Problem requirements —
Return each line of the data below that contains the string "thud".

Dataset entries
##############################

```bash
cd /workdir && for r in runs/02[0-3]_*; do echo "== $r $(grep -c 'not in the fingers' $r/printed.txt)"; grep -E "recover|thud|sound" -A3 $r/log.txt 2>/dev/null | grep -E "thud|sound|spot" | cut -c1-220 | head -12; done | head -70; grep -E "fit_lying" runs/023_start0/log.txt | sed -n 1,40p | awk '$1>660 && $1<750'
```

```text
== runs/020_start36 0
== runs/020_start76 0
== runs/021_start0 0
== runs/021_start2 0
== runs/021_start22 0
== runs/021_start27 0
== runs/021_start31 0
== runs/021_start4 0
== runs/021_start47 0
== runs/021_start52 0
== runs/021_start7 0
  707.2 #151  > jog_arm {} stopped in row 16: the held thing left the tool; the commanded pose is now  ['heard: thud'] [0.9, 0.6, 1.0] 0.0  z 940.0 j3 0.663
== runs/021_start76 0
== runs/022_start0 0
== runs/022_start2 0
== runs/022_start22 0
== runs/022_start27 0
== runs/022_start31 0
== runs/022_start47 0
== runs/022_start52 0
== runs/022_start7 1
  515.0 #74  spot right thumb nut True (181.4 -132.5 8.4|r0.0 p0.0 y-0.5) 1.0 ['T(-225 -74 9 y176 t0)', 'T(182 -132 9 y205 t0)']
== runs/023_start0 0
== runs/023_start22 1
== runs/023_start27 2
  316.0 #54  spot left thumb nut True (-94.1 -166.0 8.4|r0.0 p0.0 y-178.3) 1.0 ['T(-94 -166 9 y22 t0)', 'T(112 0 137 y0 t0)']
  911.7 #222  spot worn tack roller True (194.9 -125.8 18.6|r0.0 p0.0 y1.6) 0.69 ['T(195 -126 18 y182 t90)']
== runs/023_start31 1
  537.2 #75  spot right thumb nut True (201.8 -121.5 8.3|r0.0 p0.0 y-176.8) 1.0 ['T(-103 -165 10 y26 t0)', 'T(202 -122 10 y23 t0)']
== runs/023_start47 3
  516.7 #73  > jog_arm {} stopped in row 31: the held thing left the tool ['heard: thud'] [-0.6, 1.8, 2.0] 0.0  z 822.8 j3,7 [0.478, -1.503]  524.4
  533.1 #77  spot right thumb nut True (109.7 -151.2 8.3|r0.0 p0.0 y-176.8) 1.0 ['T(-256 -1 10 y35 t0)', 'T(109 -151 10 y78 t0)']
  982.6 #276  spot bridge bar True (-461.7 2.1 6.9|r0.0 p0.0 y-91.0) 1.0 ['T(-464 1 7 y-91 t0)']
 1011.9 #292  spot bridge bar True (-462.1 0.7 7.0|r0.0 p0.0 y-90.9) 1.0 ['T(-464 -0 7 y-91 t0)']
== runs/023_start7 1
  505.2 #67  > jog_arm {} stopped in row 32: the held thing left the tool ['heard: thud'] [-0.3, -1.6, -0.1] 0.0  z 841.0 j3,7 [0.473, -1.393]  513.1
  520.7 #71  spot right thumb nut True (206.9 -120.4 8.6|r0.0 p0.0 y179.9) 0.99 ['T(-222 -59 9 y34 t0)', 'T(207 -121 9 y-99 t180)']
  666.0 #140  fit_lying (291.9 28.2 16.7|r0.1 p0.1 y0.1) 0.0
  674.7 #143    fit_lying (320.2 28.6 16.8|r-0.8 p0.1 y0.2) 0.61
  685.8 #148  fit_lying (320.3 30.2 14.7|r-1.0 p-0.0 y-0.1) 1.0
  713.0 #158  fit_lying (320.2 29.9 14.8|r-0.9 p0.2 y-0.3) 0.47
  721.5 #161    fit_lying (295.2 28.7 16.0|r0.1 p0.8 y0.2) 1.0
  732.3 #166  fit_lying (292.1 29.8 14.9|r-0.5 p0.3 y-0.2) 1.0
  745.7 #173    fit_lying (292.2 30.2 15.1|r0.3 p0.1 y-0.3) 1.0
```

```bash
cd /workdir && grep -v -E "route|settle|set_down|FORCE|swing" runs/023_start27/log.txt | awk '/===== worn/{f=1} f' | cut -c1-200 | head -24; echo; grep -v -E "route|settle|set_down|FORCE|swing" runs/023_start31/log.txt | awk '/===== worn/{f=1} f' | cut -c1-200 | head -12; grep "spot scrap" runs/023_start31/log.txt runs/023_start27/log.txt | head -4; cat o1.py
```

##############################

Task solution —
cd /workdir && for r in runs/02[0-3]_*; do echo "== $r $(grep -c 'not in the fingers' $r/printed.txt)"; grep -E "recover|thud|sound" -A3 $r/log.txt 2>/dev/null | grep -E "thud|sound|spot" | cut -c1-220 | head -12; done | head -70; grep -E "fit_lying" runs/023_start0/log.txt | sed -n 1,40p | awk '$1>660 && $1<750'
  707.2 #151  > jog_arm {} stopped in row 16: the held thing left the tool; the commanded pose is now  ['heard: thud'] [0.9, 0.6, 1.0] 0.0  z 940.0 j3 0.663
  516.7 #73  > jog_arm {} stopped in row 31: the held thing left the tool ['heard: thud'] [-0.6, 1.8, 2.0] 0.0  z 822.8 j3,7 [0.478, -1.503]  524.4
  505.2 #67  > jog_arm {} stopped in row 32: the held thing left the tool ['heard: thud'] [-0.3, -1.6, -0.1] 0.0  z 841.0 j3,7 [0.473, -1.393]  513.1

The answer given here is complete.